UCL Research Domains


Getting to the heart of bone cancer

A deeper understanding of the genetics of bone cancers - the work of Professor Adrienne Flanagan and colleagues - is providing clinicians with greater diagnostic confidence and opening up new therapeutic opportunities.

There are multiple forms of primary bone tumours, both benign and malignant, which can be hard to distinguish down the microscope - with significant implications for treatment. However, over the past decade, the genetic profiles of the majority of bone tumours have been described, enabling pathologists to provide more sound diagnoses on which clinicians can base their treatments. Furthermore, genetic dissection of these tumours is providing new insights into their underlying biology - with implications for diagnosis, prognosis and therapy development.

Back in 2006, Professor Flanagan and colleagues found that persistent expression of the brachyury gene (T) was highly characteristic of chordoma, a rare cancer thought to derive from the notochord - an embryonic structure not seen in post-fetal life [1]. More recently, gene sequencing of multiple tumour types, in collaboration with the Wellcome Trust Sanger Institute and the Crick Institute, has provided unprecedented insight into the genetic aberrations driving a range of bone cancers.

Genetic characterisation can have diagnostic value. The specificity of histone mutations, for example, can help to distinguish two closely related conditions, chondroblastoma and giant cell tumour of bone [2]. In other cases, the genetic findings hint at the possibility of repurposing of targeted chemotherapeutic agents. For example, IGF1R mutations and gene amplifications were identified in 21% of cases of osteosarcoma [3], and PI3K mutations in 16% of sporadic chordomas [4], two targets for which drugs already exist.

No drug treatments are available yet for chordoma. However, a screening of more than 1000 compounds led by Professor Flanagan found that several of the most active were EGFR inhibitors, suggesting a promising pathway for drug targeting [5]. This and other research has led to a clinical trial of an EGFR inhibitor for patients with chordoma.

Professor Flanagan has also been examining the role of epigenetics in the persistence of brachyury expression in chordoma. A screen of multiple compounds affecting the enzymatic machinery responsible for epigenetic modification of DNA has identified several that influence brachyury expression and the survival of chordoma cell lines - opening up exciting avenues for drug development.

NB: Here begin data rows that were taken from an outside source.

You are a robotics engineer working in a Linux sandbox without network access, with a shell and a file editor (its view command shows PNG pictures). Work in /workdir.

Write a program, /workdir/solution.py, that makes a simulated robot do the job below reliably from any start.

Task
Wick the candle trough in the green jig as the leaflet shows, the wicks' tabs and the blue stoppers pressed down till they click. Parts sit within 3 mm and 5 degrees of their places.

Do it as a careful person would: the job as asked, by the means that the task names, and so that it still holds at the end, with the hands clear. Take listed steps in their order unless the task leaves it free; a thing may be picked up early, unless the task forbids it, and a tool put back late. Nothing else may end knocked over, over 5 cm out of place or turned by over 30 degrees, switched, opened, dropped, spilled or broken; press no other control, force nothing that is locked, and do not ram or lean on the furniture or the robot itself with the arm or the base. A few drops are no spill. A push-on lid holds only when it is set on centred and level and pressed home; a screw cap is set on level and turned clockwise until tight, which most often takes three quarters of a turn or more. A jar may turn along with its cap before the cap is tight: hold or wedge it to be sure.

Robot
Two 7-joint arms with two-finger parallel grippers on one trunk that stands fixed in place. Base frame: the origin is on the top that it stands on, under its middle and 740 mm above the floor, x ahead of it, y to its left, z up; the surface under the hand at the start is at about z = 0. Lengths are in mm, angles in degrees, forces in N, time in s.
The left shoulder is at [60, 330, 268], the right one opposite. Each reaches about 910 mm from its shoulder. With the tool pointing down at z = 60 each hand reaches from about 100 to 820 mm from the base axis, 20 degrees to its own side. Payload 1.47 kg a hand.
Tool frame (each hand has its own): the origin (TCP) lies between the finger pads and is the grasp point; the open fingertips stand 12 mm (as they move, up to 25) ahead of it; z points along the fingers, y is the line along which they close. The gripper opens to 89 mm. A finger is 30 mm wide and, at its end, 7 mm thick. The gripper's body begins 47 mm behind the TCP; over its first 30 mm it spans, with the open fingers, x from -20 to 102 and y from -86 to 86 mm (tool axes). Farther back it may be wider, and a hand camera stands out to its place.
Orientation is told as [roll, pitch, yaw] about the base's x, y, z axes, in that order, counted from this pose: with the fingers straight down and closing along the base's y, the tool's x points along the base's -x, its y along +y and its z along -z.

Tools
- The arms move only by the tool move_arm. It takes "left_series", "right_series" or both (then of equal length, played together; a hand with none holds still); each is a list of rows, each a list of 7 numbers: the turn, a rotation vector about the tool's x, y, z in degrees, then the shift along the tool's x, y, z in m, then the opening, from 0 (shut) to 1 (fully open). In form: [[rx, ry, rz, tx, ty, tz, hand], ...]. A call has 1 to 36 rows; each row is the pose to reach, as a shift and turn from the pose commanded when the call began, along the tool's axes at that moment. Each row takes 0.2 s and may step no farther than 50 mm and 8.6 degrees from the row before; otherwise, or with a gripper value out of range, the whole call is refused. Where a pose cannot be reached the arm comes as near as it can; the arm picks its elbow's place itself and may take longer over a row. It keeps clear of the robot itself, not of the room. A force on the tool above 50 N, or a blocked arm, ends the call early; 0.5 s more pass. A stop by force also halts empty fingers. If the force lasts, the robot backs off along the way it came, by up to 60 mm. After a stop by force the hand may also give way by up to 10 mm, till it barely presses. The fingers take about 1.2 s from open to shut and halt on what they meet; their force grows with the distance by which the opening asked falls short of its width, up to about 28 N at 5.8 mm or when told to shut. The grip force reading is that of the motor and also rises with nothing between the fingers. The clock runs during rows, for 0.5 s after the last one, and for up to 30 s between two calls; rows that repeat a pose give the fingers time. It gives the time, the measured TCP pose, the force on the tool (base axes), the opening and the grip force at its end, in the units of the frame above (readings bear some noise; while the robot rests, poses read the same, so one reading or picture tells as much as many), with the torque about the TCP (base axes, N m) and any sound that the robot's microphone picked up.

Genetic analyses can also have prognostic significance - FGFR1 gene amplification, for example, was found to be responsible for poor response to chemotherapy in osteosarcoma [6]. However, inhibitors are available that might benefit patients with a tumour harbouring this genetic alteration. Professor Flanagan and colleagues have also been exploring the potential of circulating tumour DNA as a prognostic biomarker for bone cancers such as chondrosarcoma [7]. Pilot studies found that the presence of circulating tumour DNA correlated with tumour grade and was associated with poor outcomes, and levels were reduced following treatment. A nationwide study is now underway to assess the clinical utility of circulating tumour DNA measurement in chondrosarcoma.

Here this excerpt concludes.